The City This September

I’m on the second floor of the expansive Time Warner Center in the heart of Manhattan. All around me are life-size photographs of individuals with fierce looks in their eyes. There are firefighters and paramedics and ironworkers, all frozen in a moment in time.

Photographer Joe McNally captured these images in the months following 9/11 using the world’s only giant Polaroid camera. They’re on display here now in this glossy commercial space, set against new digital images of the same individuals in an exhibit called “Faces of Ground Zero, Portraits of the Heroes of September 11, 2001.” The faces in the new photos show ten years worth of lines, but the eyes are the same.

One woman stands in front of a decade-old photo of a group of New York City high school students. “There’s one thing I notice,” she says to her friend. “They all look so angry.”

I look on with her, but I’m not sure if it’s anger I see.

These images and their accompanying narrative captions tell tales of tragedy and bravery, of chance and loss. But it’s disorienting to take them in, because as a solemn stream of visitors makes its way through the more than 50 photos spread out across the atrium, a much larger flood of shoppers surges past without a glance at the images. Up the escalator they go, on their cell phones, toting their purchases from J. Crew. Meanwhile, elevator music plays loudly in the background.

To my left, a woman with close-cropped hair reads the sign next to a photo of Kevin Scanlon, Firefighter, Squad 18, FDNY, who lost dozens of his peers in the attacks. I watch her as she looks up, and there’s a tear in the corner of her eye. Yet, to my right, dozens of neon signs cover the window of a Borders store—“70-80% Off! Going Out of Business! Closing Sale!”

I’m not sure how this makes me feel. But when it comes to me and 9/11, that’s nothing new.

It’s become a cliché to say where you were on the morning of September 11, 2001, to relive the memory of a tragedy, rooted in a particular time and place. The fact is, I’m not even sure where I was that morning. I know I was back home in Miami. I assume I was in school, probably sitting in drama class. I do remember excitedly writing what had happened in my diary: “Today two planes flew into the World Trade Center buildings in New York. All these kids were taken out of school. They are saying on the news that it was terrorists. A lot of people have died.” I imagined myself a sort of Anne Frank, one day documenting my crush of the week and the next writing of death and tragedy. But fundamentally, I felt a disconnect from what had happened, and that’s continued to this day.

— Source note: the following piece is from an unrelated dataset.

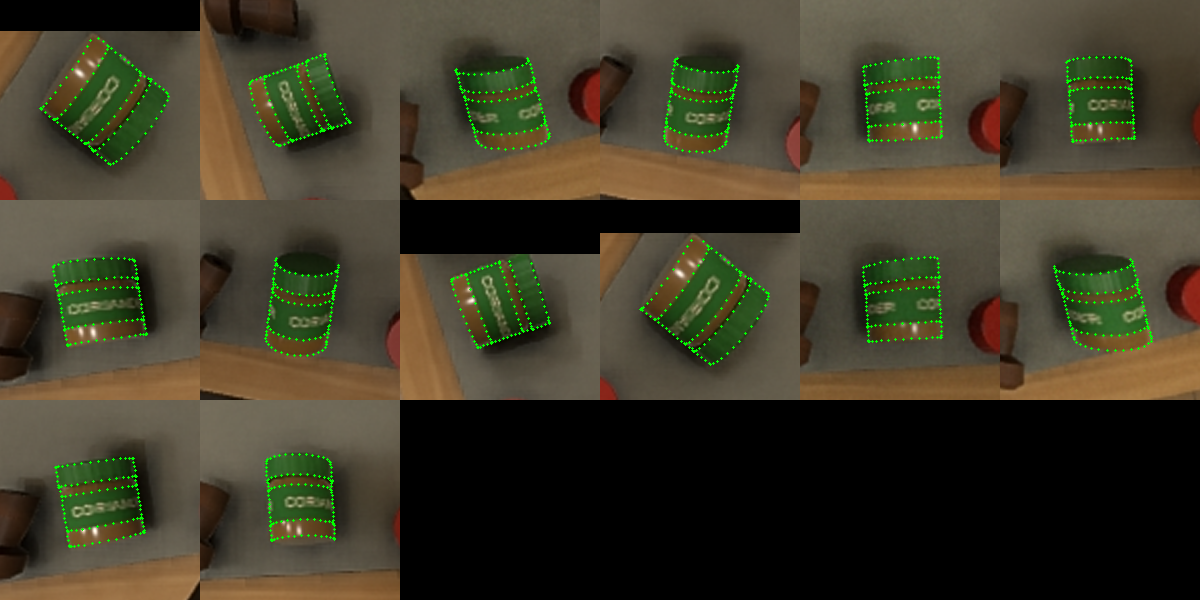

I had hoped that being in New York for the memorial would make me finally get it. I had hoped that I would be made to feel the pain of the families of those who lost their lives, that I would understand what New Yorkers went through, that I would remember a time when our country was united behind hurt and anger and pride, rather than torn apart by partisanship. But when I took the E Train to Lower Manhattan, “World Trade Center” flashing on the screen to signify the train’s final destination, I felt like I was arriving on a movie set. Narrow cobblestoned streets, skyscrapers, Asian tourists snapping photos. I stood in front of the bronze sculpture of a tree at Trinity Church—a sculpture built from the roots of a giant sycamore knocked over by wreckage on 9/11. It’s like something out of Narnia, I thought, and then I felt guilty.

So now, back at the Time Warner Center, I stand in front of a life-size photo of a man in a janitorial uniform. He has thick eyebrows and thin lips, and I have to tilt my neck back to meet his eyes. “Jan Demczur,” the sign by the photo reads. “Window washer.”

The sign tells Demzcur’s story. He was trapped in an express elevator on the 50th floor of the World Trade Center on September 11, 2001. Demczur used the handle of his squeegee to pry open the elevator doors and cut a path through the drywall of the elevator shaft. He and the others in the elevator managed to squeeze through this hole and escape from the building, minutes before the tower fell.

There’s a quote by Demzcur at the bottom of the sign. “I can’t talk about it,” it reads.

I know what you mean, I think to myself.

It’s been ten years since 9/11 and I’ve had half my life to reflect on a tragedy, and I still don’t know what to say.